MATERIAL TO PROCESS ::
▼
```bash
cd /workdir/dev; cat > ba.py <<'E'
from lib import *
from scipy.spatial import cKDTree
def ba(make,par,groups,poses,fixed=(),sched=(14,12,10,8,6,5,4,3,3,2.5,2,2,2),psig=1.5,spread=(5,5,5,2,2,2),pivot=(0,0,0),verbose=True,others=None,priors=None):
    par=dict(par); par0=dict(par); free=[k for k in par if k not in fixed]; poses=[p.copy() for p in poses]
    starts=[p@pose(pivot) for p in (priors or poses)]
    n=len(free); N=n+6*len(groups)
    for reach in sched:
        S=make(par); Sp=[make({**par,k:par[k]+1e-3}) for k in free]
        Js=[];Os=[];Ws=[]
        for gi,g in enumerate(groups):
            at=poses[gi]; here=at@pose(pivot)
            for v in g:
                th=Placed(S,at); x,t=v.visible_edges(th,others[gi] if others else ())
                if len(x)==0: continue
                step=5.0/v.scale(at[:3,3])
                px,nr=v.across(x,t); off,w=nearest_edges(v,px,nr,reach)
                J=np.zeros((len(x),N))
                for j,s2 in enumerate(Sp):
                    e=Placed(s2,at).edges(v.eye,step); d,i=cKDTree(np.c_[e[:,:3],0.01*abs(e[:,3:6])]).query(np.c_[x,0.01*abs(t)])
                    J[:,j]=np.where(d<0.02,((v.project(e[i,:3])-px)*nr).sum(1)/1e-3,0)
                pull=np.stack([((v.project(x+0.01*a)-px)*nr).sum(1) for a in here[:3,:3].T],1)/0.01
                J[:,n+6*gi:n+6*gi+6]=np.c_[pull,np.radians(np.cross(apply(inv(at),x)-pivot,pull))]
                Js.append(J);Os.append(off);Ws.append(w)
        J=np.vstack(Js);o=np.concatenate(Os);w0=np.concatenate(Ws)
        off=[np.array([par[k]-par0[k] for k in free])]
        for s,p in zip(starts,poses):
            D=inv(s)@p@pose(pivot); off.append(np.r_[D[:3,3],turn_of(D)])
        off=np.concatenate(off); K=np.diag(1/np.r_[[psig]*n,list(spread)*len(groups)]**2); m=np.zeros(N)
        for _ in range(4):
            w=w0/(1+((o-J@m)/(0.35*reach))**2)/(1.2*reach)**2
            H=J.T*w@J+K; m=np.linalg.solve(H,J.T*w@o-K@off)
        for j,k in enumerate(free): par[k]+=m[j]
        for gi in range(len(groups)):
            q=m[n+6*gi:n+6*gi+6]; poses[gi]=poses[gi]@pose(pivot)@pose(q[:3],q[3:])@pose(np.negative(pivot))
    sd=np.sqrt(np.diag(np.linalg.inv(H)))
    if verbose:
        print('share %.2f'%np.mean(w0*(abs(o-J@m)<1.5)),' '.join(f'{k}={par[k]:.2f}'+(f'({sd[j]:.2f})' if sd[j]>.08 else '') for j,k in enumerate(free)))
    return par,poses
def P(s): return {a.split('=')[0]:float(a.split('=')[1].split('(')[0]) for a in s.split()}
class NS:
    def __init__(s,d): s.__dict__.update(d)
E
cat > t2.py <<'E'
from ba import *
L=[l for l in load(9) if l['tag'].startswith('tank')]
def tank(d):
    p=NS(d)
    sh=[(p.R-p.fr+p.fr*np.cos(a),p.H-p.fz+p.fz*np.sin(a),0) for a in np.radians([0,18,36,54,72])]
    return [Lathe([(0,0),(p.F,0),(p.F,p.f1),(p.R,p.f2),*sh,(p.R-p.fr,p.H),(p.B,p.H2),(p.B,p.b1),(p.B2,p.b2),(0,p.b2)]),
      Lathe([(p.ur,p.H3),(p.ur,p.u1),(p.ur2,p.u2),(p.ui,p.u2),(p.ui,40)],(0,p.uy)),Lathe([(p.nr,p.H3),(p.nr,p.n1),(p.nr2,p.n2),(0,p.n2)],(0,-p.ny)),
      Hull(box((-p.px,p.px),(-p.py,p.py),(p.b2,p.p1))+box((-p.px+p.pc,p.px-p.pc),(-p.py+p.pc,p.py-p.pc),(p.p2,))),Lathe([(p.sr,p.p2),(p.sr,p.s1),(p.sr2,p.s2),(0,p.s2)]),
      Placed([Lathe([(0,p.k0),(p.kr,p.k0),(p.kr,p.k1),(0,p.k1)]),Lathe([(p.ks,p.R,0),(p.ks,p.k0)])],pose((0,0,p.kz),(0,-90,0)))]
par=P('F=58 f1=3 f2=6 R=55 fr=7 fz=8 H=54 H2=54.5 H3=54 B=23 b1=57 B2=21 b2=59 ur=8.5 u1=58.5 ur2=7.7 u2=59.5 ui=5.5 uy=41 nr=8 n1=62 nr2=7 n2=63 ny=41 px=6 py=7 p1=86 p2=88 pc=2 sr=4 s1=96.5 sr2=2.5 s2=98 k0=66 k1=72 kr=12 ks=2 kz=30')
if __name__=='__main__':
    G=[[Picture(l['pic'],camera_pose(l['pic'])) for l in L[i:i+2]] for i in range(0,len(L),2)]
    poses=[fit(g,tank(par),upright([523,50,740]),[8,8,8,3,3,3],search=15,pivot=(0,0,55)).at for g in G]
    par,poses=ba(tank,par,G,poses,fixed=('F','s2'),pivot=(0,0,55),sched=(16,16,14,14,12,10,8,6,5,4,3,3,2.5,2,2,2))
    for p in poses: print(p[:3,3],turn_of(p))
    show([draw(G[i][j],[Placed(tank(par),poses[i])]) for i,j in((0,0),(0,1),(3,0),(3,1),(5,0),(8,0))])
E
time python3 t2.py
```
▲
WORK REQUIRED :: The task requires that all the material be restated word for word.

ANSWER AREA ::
```bash
cd /workdir/dev; cat > ba.py <<'E'
from lib import *
from scipy.spatial import cKDTree
def ba(make,par,groups,poses,fixed=(),sched=(14,12,10,8,6,5,4,3,3,2.5,2,2,2),psig=1.5,spread=(5,5,5,2,2,2),pivot=(0,0,0),verbose=True,others=None,priors=None):
    par=dict(par); par0=dict(par); free=[k for k in par if k not in fixed]; poses=[p.copy() for p in poses]
    starts=[p@pose(pivot) for p in (priors or poses)]
    n=len(free); N=n+6*len(groups)
    for reach in sched:
        S=make(par); Sp=[make({**par,k:par[k]+1e-3}) for k in free]
        Js=[];Os=[];Ws=[]
        for gi,g in enumerate(groups):
            at=poses[gi]; here=at@pose(pivot)
            for v in g:
                th=Placed(S,at); x,t=v.visible_edges(th,others[gi] if others else ())
                if len(x)==0: continue
                step=5.0/v.scale(at[:3,3])
                px,nr=v.across(x,t); off,w=nearest_edges(v,px,nr,reach)
                J=np.zeros((len(x),N))
                for j,s2 in enumerate(Sp):
                    e=Placed(s2,at).edges(v.eye,step); d,i=cKDTree(np.c_[e[:,:3],0.01*abs(e[:,3:6])]).query(np.c_[x,0.01*abs(t)])
                    J[:,j]=np.where(d<0.02,((v.project(e[i,:3])-px)*nr).sum(1)/1e-3,0)
                pull=np.stack([((v.project(x+0.01*a)-px)*nr).sum(1) for a in here[:3,:3].T],1)/0.01
                J[:,n+6*gi:n+6*gi+6]=np.c_[pull,np.radians(np.cross(apply(inv(at),x)-pivot,pull))]
                Js.append(J);Os.append(off);Ws.append(w)
        J=np.vstack(Js);o=np.concatenate(Os);w0=np.concatenate(Ws)
        off=[np.array([par[k]-par0[k] for k in free])]
        for s,p in zip(starts,poses):
            D=inv(s)@p@pose(pivot); off.append(np.r_[D[:3,3],turn_of(D)])
        off=np.concatenate(off); K=np.diag(1/np.r_[[psig]*n,list(spread)*len(groups)]**2); m=np.zeros(N)
        for _ in range(4):
            w=w0/(1+((o-J@m)/(0.35*reach))**2)/(1.2*reach)**2
            H=J.T*w@J+K; m=np.linalg.solve(H,J.T*w@o-K@off)
        for j,k in enumerate(free): par[k]+=m[j]
        for gi in range(len(groups)):
            q=m[n+6*gi:n+6*gi+6]; poses[gi]=poses[gi]@pose(pivot)@pose(q[:3],q[3:])@pose(np.negative(pivot))
    sd=np.sqrt(np.diag(np.linalg.inv(H)))
    if verbose:
        print('share %.2f'%np.mean(w0*(abs(o-J@m)<1.5)),' '.join(f'{k}={par[k]:.2f}'+(f'({sd[j]:.2f})' if sd[j]>.08 else '') for j,k in enumerate(free)))
    return par,poses
def P(s): return {a.split('=')[0]:float(a.split('=')[1].split('(')[0]) for a in s.split()}
class NS:
    def __init__(s,d): s.__dict__.update(d)
E
cat > t2.py <<'E'
from ba import *
L=[l for l in load(9) if l['tag'].startswith('tank')]
def tank(d):
    p=NS(d)
    sh=[(p.R-p.fr+p.fr*np.cos(a),p.H-p.fz+p.fz*np.sin(a),0) for a in np.radians([0,18,36,54,72])]
    return [Lathe([(0,0),(p.F,0),(p.F,p.f1),(p.R,p.f2),*sh,(p.R-p.fr,p.H),(p.B,p.H2),(p.B,p.b1),(p.B2,p.b2),(0,p.b2)]),
      Lathe([(p.ur,p.H3),(p.ur,p.u1),(p.ur2,p.u2),(p.ui,p.u2),(p.ui,40)],(0,p.uy)),Lathe([(p.nr,p.H3),(p.nr,p.n1),(p.nr2,p.n2),(0,p.n2)],(0,-p.ny)),
      Hull(box((-p.px,p.px),(-p.py,p.py),(p.b2,p.p1))+box((-p.px+p.pc,p.px-p.pc),(-p.py+p.pc,p.py-p.pc),(p.p2,))),Lathe([(p.sr,p.p2),(p.sr,p.s1),(p.sr2,p.s2),(0,p.s2)]),
      Placed([Lathe([(0,p.k0),(p.kr,p.k0),(p.kr,p.k1),(0,p.k1)]),Lathe([(p.ks,p.R,0),(p.ks,p.k0)])],pose((0,0,p.kz),(0,-90,0)))]
par=P('F=58 f1=3 f2=6 R=55 fr=7 fz=8 H=54 H2=54.5 H3=54 B=23 b1=57 B2=21 b2=59 ur=8.5 u1=58.5 ur2=7.7 u2=59.5 ui=5.5 uy=41 nr=8 n1=62 nr2=7 n2=63 ny=41 px=6 py=7 p1=86 p2=88 pc=2 sr=4 s1=96.5 sr2=2.5 s2=98 k0=66 k1=72 kr=12 ks=2 kz=30')
if __name__=='__main__':
    G=[[Picture(l['pic'],camera_pose(l['pic'])) for l in L[i:i+2]] for i in range(0,len(L),2)]
    poses=[fit(g,tank(par),upright([523,50,740]),[8,8,8,3,3,3],search=15,pivot=(0,0,55)).at for g in G]
    par,poses=ba(tank,par,G,poses,fixed=('F','s2'),pivot=(0,0,55),sched=(16,16,14,14,12,10,8,6,5,4,3,3,2.5,2,2,2))
    for p in poses: print(p[:3,3],turn_of(p))
    show([draw(G[i][j],[Placed(tank(par),poses[i])]) for i,j in((0,0),(0,1),(3,0),(3,1),(5,0),(8,0))])
E
time python3 t2.py
```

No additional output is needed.